Truth is an inconvenient for those who come to worship Canada’s most famous ginger, Anne of Green Gables. Green Gables is the 19th century farmhouse that was home to cousins of author Lucy Maud Montgomery. Though it features “Anne’s Room,” Anne never lived there. She didn’t live anywhere in fact. Anne of Green Gables is a fictional character, but tourists don’t seem to care. They see Anne’s footsteps everywhere.
If you’ve made it in Hollywood, chances are you’ve got a star on the Walk of Fame – bought and paid for. The process of being immortalized on a sidewalk is hardly unilateral. You or your management team can nominate yourself if you have a minimum of five years experience in the category you’re nominated in (film, TV, radio, music, or theatre) and pay a $30,000 fee. A committee meets on June 20 to choose who gets a star. Some aren’t willing to play the game. That’s why folks like Julia Roberts, Clint Eastwood and George Clooney don’t have stars.
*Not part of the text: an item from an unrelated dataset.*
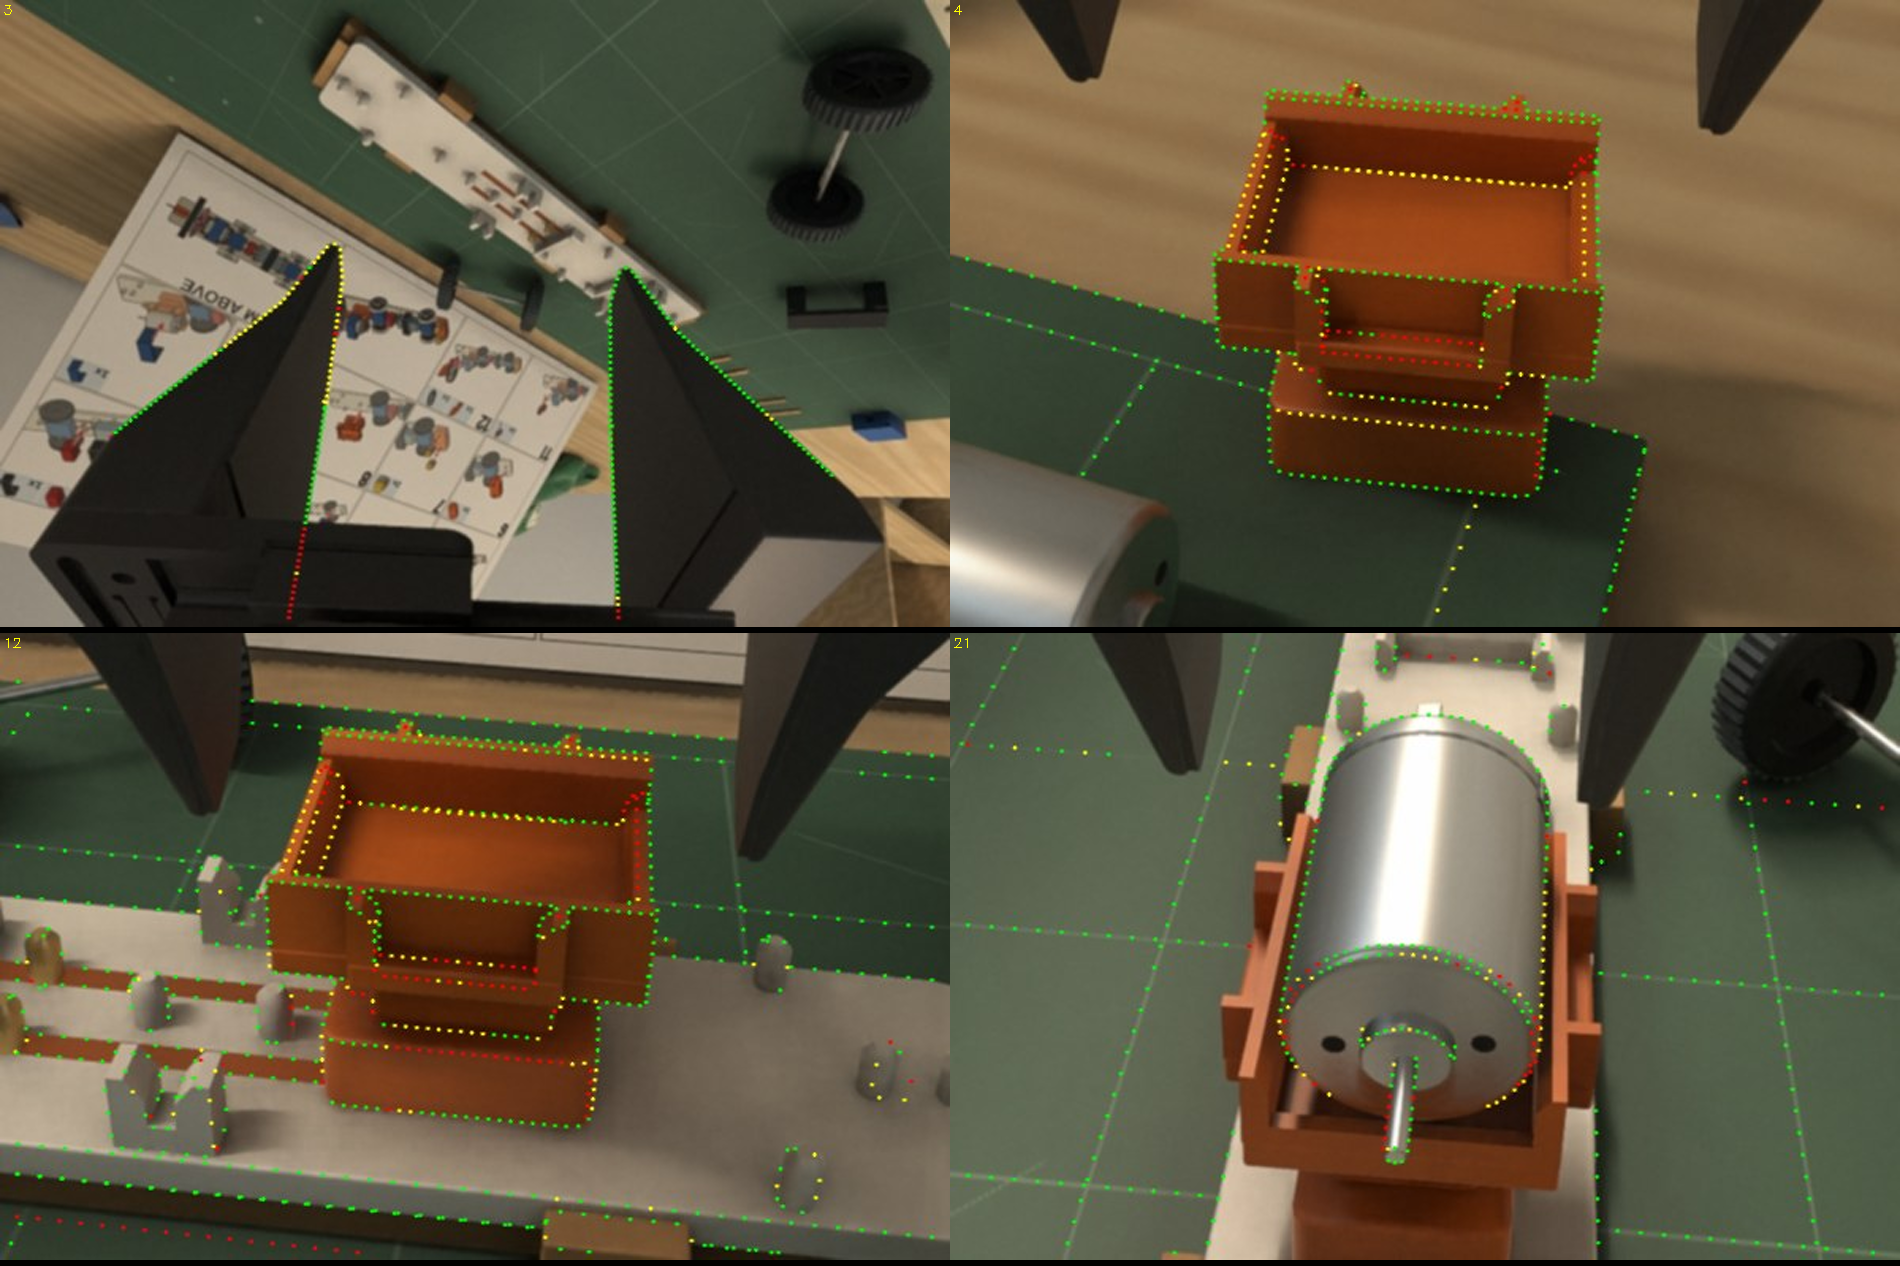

You’ve got to pay to play.
To boost tourism in the poor province of Shaaniz, sightings of a rare tiger was seen as a godsend. A local farmer produced digital photos of the beast surrounded by a thick curtain of trees. Word spread, sparking the interest of tourists curious to come see the elusive tiger for themselves. Turns out, it was all a ruse. The farmer received the equivalent of about $145,000 (a huge fortune in rural China) for his photos, which had been doctored. He set up a glossy poster of a tiger in the woods and snapped the pictures. When they hit the Internet, questions popped up and local officials had to admit to the fakery.